Wacana 2.5: Cahaya Masa Depan
Cahaya masa depan membahas tema etika, agama, dan nasib masa depan. Pertama, Suhrawardi membahas konsep reinkarnasi dan menolaknya sebagai tidak meyakinkan. Jiwa manusia lahir pada badan manusia, kemudian, lahir kembali pada badan binatang untuk dibersihkan. Bagaimana pun, reinkarnasi bermaksud menyatakan bahwa jiwa manusia immortal dan akan mampu menuju dunia cahaya yang abadi.
Selanjutnya, HI menunjukkan bahwa jiwa manusia yang tidak berkembang mendapat pahala dan hukuman di “dunia image”. Kejahatan, di dunia ini, bukan diciptakan langsung oleh Cahaya Maha Cahaya, tetapi, merupakan dampak sampingan dari gerak semesta. Dunia ini adalah yang terbaik dan satu-satunya yang mungkin serta jauh lebih sedikit kejahatan dari kebaikan.
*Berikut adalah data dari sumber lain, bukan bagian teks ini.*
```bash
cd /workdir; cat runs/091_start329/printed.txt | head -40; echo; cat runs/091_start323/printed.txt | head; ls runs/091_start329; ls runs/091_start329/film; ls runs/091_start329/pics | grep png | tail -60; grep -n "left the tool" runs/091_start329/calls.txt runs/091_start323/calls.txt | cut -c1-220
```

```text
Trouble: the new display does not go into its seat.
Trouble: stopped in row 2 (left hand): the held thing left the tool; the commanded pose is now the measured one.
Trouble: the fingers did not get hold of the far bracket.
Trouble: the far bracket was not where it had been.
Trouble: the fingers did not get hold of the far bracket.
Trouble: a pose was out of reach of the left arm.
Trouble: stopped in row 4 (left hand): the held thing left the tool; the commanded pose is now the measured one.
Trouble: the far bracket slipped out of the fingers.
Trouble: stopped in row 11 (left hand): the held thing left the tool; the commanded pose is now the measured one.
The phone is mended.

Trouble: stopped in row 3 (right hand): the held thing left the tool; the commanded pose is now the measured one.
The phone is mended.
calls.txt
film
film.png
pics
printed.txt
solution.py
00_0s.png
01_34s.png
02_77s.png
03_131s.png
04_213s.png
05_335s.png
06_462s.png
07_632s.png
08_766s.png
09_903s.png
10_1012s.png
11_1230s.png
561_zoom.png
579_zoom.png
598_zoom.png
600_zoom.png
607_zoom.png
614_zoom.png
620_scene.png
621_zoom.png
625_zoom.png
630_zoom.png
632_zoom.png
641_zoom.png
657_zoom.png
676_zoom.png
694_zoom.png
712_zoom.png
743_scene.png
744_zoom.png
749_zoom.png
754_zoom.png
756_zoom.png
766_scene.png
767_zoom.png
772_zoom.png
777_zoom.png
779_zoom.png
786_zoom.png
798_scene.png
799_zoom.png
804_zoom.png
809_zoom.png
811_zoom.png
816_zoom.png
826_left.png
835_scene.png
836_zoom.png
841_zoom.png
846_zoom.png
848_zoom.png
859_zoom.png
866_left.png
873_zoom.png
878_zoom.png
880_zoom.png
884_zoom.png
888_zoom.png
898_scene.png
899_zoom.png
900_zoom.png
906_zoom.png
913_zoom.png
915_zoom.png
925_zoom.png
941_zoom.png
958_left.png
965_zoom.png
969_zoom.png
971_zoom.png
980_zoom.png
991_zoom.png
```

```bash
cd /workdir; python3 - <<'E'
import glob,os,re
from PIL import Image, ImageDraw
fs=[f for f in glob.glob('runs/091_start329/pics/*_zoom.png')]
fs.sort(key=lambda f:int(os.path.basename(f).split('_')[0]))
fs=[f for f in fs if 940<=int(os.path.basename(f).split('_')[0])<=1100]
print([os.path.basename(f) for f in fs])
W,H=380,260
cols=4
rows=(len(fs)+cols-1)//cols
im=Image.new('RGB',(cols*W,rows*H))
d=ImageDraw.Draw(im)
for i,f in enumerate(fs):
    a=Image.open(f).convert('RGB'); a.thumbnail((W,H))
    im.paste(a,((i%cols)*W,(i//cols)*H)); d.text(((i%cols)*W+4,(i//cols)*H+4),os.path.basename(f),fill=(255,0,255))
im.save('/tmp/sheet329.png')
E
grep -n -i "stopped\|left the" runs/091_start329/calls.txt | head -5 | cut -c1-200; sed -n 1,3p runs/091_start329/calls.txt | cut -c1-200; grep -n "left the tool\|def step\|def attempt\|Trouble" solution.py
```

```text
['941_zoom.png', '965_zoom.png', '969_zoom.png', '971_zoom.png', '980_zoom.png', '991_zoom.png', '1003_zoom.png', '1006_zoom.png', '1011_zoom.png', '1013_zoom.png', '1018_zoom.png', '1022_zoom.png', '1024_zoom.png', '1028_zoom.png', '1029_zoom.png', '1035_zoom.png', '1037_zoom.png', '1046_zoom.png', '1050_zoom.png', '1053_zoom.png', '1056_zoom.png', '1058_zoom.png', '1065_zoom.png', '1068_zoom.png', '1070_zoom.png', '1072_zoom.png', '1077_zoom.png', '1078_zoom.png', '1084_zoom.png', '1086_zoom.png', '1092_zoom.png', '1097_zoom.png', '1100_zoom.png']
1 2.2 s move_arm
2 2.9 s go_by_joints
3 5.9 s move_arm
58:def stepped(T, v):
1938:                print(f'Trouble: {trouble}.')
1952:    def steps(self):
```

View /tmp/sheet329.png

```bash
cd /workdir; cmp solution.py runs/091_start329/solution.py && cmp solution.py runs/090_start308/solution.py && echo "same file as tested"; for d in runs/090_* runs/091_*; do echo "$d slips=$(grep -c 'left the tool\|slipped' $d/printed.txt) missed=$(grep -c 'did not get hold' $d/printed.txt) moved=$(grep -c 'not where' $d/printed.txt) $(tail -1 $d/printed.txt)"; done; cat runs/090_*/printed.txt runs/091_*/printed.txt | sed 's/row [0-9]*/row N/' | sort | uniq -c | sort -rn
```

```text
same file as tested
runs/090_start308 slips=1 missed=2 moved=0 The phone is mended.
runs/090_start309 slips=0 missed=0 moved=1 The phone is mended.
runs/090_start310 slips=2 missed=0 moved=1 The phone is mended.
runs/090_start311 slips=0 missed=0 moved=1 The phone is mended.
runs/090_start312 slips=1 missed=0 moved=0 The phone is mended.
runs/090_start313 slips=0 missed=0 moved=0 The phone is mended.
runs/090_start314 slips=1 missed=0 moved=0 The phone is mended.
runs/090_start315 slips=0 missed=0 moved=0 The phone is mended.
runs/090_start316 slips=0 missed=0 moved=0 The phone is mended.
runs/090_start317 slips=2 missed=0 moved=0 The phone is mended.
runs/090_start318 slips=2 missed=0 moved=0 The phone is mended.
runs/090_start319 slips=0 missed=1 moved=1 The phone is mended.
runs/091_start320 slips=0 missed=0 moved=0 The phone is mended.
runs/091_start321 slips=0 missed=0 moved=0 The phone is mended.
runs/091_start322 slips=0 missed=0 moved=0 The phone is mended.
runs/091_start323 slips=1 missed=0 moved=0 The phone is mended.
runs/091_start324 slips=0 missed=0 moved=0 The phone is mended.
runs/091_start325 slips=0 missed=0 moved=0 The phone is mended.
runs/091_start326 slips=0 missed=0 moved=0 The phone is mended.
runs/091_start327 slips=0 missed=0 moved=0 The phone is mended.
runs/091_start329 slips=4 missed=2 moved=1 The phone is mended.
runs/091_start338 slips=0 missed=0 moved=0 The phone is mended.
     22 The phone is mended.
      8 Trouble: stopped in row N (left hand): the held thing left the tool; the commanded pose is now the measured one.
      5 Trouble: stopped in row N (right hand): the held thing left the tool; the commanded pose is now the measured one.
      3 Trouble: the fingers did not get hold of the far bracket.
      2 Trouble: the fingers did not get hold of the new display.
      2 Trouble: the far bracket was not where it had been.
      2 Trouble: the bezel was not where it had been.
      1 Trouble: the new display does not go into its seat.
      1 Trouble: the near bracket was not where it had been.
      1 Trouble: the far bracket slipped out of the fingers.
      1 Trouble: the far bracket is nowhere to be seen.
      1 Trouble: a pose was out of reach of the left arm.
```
Kenabian, mimpi sejati, dan yang sejenisnya adalah mungkin di dunia ini karena form dari kejadian dituliskan, dengan suatu cara, di semesta. Dan bisa diakses oleh manusia dengan kondisi tertentu. Terdapat beragam pengalaman, di antaranya: irama semesta; nabi, orang suci, dan para kreator mampu membawa form dari “dunia image” menjadi wujud nyata di dunia ini. Pada titik ini, Suhrawardi menggambarkan dua pengalaman ekstase dari mistikus dan nabi serta memastikan bahwa Tuhan mengabulkan doa-doa mereka. Selanjutnya, dia mendaftar beberapa contoh pengalaman mistis yang melibatkan cahaya. Kemudian, dia menutup HI dengan wasiat agar para murid mengkaji kitab ini dengan hati-hati.